C. D. Wright Tribute, Linked Collections, and More

by
Staff
3.4.16

Every day Poets & Writers Magazine scans the headlines—from publishing reports to academic announcements to literary dispatches—for all the news that creative writers need to know. Here are today's stories:

The March issue of the online poetics journal Evening Will Come features a tribute to late poet C. D. Wright, who passed away in January. The tribute includes poems and remembrances by poets such as Brenda Hillman and Jean Valentine, and an introduction by Susan Briante, Carmen Giménez Smith, and Evan Lavender-Smith.

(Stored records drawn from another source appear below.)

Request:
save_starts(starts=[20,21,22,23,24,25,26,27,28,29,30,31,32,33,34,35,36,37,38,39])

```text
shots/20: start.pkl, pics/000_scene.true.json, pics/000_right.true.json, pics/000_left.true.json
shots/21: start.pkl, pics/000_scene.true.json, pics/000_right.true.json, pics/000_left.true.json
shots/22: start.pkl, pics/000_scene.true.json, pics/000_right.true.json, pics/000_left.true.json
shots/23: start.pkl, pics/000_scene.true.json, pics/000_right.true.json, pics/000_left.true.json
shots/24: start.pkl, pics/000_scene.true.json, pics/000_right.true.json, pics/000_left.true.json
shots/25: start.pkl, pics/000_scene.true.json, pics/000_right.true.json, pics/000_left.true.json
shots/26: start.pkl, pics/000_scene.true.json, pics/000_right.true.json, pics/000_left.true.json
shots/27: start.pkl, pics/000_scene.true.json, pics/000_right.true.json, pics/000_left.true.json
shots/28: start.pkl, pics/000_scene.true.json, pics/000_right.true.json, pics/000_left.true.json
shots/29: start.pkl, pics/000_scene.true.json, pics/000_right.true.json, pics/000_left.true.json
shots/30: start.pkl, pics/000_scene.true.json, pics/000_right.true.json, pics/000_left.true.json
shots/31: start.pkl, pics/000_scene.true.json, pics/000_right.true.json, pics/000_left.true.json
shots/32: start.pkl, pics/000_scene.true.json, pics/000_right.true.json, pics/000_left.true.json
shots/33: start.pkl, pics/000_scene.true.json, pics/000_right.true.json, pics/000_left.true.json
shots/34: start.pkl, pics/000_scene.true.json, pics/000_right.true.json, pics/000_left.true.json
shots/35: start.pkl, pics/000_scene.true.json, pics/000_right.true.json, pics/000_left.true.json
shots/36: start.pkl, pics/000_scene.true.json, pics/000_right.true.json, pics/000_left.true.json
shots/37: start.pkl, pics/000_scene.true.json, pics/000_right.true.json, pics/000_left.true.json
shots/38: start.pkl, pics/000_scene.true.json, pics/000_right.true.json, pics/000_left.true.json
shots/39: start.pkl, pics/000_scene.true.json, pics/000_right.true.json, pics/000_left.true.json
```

“Woolson was writing in an age when the idea of first-rate talent in a woman made civilized men sputter. Henry James, unlike Nathaniel Hawthorne, did not say that women should be whipped before they were allowed to publish, but he shared the prejudice.” Writer and critic Vivian Gornick looks back at late-nineteenth-century American writer Constance Fenimore Woolson, a writer often discussed in relation to her friendship with Henry James; the recent publication of a biography and a collection of her stories have made her a “figure of some dimension in her own right.” (Nation)

Before the “selfie” there was the “self.” At the Atlantic, a professor considers how Charlotte Brontë’s novel Jane Eyre introduced the idea of the “modern individual” to nineteenth-century audiences.

Read award-winning author Ann Beattie’s introduction to the new edition of David Markson’s This Is Not a Novel and Other Novels at the Millions. “There is no possibility David Markson would have thought of being fashionable. But without any calculation, David’s writing has come to be considered very of-the-moment.”

At Bookforum, poet David Biespiel writes about musician Iris DeMent’s new album, Requiem, which she wrote in homage to soviet poet Anna Akhmatova

“A linked collection operates like a mandala, all the parts interrelated, but without a definite origin and without a definite end.” At Publishers Weekly, fiction writer Amy Parker recommends ten linked short story collections that have influenced her work. Parker’s debut story collection, Beasts and Children, is out now from Mariner Books.

In a profile for Vogue, Mexican novelists Álvaro Enrigue and Valeria Luiselli, who are also married, discuss their lives in New York City, the contemporary Mexican fiction scene, and their latest novels, Sudden Death and The Story of My Teeth.